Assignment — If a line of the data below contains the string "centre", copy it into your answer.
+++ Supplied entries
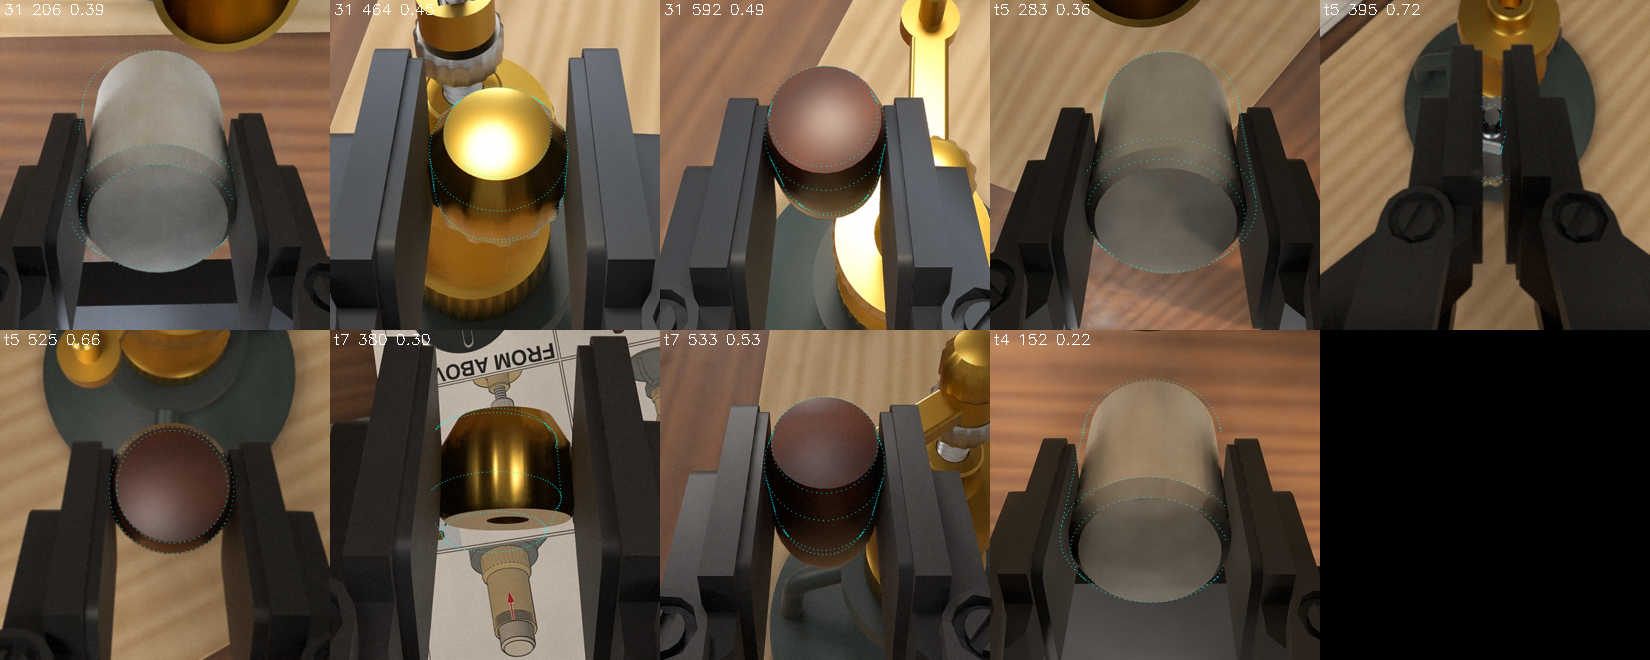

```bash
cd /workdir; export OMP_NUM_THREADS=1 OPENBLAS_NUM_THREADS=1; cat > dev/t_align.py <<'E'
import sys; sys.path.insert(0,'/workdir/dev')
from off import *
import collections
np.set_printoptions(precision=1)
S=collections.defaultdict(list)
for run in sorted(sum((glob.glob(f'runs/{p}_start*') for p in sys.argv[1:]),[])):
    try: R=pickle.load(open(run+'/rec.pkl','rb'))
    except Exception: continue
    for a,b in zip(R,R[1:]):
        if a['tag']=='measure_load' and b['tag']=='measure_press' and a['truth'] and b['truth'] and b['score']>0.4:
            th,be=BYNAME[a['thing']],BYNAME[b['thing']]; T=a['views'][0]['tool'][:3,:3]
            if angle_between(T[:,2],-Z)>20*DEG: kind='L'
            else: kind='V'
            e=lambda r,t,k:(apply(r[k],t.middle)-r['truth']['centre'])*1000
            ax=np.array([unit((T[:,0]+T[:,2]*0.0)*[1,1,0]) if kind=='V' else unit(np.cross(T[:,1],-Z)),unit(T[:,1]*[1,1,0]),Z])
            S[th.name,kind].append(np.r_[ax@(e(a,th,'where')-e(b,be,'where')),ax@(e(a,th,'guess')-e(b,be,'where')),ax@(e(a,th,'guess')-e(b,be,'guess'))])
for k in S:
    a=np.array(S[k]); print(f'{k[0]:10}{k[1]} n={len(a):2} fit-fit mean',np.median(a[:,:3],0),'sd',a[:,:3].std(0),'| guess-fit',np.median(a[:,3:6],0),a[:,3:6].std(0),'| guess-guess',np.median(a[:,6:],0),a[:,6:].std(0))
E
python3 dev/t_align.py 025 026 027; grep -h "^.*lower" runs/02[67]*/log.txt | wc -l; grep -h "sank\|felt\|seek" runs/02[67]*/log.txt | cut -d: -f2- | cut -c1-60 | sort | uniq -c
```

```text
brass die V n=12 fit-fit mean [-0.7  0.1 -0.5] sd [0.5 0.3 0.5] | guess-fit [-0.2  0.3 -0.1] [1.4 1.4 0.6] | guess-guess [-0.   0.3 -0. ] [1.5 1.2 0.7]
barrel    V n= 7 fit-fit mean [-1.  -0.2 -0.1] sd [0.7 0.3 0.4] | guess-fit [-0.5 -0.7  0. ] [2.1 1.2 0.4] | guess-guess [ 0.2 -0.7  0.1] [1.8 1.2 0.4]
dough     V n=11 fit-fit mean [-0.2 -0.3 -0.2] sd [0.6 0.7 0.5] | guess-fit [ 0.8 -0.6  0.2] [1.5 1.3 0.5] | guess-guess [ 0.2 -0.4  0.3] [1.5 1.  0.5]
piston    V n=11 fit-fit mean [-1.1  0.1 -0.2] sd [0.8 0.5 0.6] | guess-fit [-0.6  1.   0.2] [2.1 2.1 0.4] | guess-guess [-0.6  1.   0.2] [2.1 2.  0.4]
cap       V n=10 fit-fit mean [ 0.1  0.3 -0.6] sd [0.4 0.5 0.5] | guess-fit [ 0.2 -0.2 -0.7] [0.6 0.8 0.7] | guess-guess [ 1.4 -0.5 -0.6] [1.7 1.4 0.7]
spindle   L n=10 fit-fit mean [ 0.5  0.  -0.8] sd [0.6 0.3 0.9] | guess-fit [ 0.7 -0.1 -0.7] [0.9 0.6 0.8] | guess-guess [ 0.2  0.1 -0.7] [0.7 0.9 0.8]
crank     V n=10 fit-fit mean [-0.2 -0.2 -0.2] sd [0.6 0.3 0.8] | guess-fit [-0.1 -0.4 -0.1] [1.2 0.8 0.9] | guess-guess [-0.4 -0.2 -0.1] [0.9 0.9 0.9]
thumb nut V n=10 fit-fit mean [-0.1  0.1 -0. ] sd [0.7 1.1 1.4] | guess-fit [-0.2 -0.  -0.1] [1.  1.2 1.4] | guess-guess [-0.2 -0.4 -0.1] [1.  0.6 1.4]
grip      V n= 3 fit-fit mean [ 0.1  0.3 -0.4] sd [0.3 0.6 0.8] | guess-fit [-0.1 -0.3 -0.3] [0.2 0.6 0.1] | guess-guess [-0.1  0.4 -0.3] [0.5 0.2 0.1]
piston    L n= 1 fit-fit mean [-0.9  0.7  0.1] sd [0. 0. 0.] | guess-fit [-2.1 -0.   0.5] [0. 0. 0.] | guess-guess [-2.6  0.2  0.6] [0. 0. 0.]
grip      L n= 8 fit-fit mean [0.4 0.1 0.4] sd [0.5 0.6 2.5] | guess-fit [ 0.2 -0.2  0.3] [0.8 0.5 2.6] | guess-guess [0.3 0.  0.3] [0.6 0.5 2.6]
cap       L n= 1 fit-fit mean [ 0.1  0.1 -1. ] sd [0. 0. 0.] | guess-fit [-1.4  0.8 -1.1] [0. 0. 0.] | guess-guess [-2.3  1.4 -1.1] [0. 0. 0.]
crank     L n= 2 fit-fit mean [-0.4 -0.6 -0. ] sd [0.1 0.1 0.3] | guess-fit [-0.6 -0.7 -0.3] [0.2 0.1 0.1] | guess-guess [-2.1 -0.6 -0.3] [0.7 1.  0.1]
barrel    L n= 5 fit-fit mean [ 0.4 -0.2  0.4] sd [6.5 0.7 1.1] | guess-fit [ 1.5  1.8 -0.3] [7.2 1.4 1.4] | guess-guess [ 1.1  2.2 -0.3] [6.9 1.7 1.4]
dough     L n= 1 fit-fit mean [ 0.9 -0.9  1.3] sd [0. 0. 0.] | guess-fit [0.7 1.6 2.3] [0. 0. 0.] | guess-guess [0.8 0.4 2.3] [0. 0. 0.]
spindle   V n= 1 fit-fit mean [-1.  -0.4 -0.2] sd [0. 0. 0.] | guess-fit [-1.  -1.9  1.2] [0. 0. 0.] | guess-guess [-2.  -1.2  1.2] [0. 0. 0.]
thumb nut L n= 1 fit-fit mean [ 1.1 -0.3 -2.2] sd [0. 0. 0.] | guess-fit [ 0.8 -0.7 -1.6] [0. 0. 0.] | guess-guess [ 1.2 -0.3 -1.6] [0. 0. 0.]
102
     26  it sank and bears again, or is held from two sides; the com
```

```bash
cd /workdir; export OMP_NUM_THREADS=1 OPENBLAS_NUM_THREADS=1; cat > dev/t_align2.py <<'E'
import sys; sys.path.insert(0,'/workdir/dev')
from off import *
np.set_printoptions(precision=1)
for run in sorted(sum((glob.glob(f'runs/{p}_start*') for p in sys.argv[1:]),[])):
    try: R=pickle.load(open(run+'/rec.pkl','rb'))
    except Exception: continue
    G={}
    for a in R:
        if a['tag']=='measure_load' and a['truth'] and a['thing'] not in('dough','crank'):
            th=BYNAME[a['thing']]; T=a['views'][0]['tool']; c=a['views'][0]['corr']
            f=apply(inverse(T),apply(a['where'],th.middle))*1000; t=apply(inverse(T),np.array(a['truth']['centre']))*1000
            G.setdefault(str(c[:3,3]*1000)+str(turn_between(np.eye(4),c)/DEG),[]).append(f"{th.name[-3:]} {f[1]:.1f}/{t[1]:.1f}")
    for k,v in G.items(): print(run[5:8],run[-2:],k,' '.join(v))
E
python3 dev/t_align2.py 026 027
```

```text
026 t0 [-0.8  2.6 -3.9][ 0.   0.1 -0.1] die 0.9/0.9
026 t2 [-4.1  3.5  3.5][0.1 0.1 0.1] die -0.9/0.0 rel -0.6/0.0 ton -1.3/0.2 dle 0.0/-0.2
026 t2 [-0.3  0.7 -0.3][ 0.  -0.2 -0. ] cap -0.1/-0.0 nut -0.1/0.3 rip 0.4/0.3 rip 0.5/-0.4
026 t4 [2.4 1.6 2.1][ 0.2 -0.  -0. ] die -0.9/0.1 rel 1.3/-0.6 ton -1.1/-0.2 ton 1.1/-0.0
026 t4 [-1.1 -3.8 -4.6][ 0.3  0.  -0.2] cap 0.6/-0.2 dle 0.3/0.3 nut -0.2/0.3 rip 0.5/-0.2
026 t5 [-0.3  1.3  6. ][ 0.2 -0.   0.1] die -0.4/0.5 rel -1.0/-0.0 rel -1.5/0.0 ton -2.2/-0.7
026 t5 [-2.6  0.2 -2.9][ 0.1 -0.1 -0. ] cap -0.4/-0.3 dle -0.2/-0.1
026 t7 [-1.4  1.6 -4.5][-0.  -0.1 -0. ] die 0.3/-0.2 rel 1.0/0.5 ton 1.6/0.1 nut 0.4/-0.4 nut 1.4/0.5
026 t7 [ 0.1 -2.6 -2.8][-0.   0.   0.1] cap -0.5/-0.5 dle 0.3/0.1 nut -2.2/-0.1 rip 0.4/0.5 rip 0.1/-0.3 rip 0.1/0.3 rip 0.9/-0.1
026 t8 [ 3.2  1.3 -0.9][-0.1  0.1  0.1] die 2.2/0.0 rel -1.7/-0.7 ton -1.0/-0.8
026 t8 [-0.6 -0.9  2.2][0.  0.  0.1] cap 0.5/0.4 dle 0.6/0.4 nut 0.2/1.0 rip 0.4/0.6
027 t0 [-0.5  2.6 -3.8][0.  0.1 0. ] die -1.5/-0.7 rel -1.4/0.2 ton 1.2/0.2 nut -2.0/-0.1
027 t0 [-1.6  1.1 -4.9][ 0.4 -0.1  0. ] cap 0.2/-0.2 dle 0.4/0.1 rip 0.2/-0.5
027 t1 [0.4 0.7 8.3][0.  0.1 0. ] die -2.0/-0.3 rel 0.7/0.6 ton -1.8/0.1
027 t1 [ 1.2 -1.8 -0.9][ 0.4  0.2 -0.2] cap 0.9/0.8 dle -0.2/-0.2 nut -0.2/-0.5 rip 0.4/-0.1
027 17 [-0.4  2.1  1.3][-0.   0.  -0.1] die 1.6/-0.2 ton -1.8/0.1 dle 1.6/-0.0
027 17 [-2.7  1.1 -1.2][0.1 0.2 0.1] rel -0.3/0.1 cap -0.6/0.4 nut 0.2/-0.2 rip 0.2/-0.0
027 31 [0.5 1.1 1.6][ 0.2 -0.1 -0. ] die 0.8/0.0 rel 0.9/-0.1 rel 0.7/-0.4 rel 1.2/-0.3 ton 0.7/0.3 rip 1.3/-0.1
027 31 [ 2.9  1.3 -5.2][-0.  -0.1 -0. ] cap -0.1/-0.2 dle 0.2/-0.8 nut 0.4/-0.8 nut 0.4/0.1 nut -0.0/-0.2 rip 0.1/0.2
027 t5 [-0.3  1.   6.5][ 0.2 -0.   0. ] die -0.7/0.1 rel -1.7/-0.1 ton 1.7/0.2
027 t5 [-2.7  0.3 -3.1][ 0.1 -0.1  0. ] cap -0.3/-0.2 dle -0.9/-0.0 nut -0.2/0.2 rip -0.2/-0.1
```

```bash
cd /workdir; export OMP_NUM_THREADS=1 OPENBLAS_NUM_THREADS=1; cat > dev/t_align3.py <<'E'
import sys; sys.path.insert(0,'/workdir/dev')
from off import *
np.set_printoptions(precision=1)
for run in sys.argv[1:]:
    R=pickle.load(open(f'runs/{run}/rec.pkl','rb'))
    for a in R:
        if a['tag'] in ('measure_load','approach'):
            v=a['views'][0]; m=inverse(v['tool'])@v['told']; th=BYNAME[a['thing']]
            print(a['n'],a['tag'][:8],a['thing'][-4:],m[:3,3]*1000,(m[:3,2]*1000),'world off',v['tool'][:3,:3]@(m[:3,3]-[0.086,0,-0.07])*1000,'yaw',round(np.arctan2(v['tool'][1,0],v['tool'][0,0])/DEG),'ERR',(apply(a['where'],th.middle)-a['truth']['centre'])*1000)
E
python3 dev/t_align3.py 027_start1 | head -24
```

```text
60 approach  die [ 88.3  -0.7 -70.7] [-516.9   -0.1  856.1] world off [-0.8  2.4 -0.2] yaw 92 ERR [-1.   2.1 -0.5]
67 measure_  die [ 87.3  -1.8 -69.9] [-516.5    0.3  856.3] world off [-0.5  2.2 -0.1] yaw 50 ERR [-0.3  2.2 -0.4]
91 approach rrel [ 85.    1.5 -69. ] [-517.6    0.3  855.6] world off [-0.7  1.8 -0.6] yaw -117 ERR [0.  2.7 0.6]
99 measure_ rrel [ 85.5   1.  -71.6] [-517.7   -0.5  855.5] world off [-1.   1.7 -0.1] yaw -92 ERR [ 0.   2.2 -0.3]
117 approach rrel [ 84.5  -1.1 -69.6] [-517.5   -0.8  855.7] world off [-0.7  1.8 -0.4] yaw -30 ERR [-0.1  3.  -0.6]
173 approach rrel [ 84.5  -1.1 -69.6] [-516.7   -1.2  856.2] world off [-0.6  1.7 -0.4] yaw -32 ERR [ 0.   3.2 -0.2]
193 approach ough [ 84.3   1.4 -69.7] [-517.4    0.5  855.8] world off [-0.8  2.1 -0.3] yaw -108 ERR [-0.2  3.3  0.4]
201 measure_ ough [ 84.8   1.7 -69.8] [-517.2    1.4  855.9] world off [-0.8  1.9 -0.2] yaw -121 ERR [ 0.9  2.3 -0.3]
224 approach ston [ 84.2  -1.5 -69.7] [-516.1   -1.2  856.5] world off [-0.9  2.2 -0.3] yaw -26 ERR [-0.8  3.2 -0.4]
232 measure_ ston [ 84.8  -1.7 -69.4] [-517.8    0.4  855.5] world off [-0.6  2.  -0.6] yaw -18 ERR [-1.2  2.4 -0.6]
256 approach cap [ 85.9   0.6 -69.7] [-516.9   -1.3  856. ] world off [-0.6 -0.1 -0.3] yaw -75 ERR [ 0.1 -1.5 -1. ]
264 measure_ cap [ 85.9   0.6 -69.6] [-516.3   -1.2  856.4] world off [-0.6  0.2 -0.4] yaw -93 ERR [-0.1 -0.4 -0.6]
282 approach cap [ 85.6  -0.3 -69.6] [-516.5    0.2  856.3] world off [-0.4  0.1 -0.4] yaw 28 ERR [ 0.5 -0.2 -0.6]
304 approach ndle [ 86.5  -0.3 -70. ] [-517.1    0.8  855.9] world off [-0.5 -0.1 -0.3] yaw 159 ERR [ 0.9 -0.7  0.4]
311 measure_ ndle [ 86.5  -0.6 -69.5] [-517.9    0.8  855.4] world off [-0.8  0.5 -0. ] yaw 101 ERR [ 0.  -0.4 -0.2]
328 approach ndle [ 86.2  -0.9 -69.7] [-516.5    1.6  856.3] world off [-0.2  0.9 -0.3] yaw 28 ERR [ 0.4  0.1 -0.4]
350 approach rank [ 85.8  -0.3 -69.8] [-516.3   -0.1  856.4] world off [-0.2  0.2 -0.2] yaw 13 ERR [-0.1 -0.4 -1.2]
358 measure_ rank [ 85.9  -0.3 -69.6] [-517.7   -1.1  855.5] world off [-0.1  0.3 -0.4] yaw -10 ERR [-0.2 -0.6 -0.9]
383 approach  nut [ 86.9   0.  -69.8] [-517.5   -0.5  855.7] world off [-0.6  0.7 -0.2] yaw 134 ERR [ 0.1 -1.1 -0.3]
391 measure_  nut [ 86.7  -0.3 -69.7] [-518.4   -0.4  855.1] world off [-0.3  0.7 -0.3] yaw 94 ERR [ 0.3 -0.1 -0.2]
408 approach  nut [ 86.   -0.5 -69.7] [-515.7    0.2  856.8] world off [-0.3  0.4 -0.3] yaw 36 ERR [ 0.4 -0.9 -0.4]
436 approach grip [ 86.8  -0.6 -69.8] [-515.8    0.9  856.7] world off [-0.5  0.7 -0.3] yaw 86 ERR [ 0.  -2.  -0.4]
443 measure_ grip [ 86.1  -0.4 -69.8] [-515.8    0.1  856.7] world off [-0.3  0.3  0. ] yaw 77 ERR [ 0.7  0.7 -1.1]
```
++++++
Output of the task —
            e=lambda r,t,k:(apply(r[k],t.middle)-r['truth']['centre'])*1000
            f=apply(inverse(T),apply(a['where'],th.middle))*1000; t=apply(inverse(T),np.array(a['truth']['centre']))*1000
            print(a['n'],a['tag'][:8],a['thing'][-4:],m[:3,3]*1000,(m[:3,2]*1000),'world off',v['tool'][:3,:3]@(m[:3,3]-[0.086,0,-0.07])*1000,'yaw',round(np.arctan2(v['tool'][1,0],v['tool'][0,0])/DEG),'ERR',(apply(a['where'],th.middle)-a['truth']['centre'])*1000)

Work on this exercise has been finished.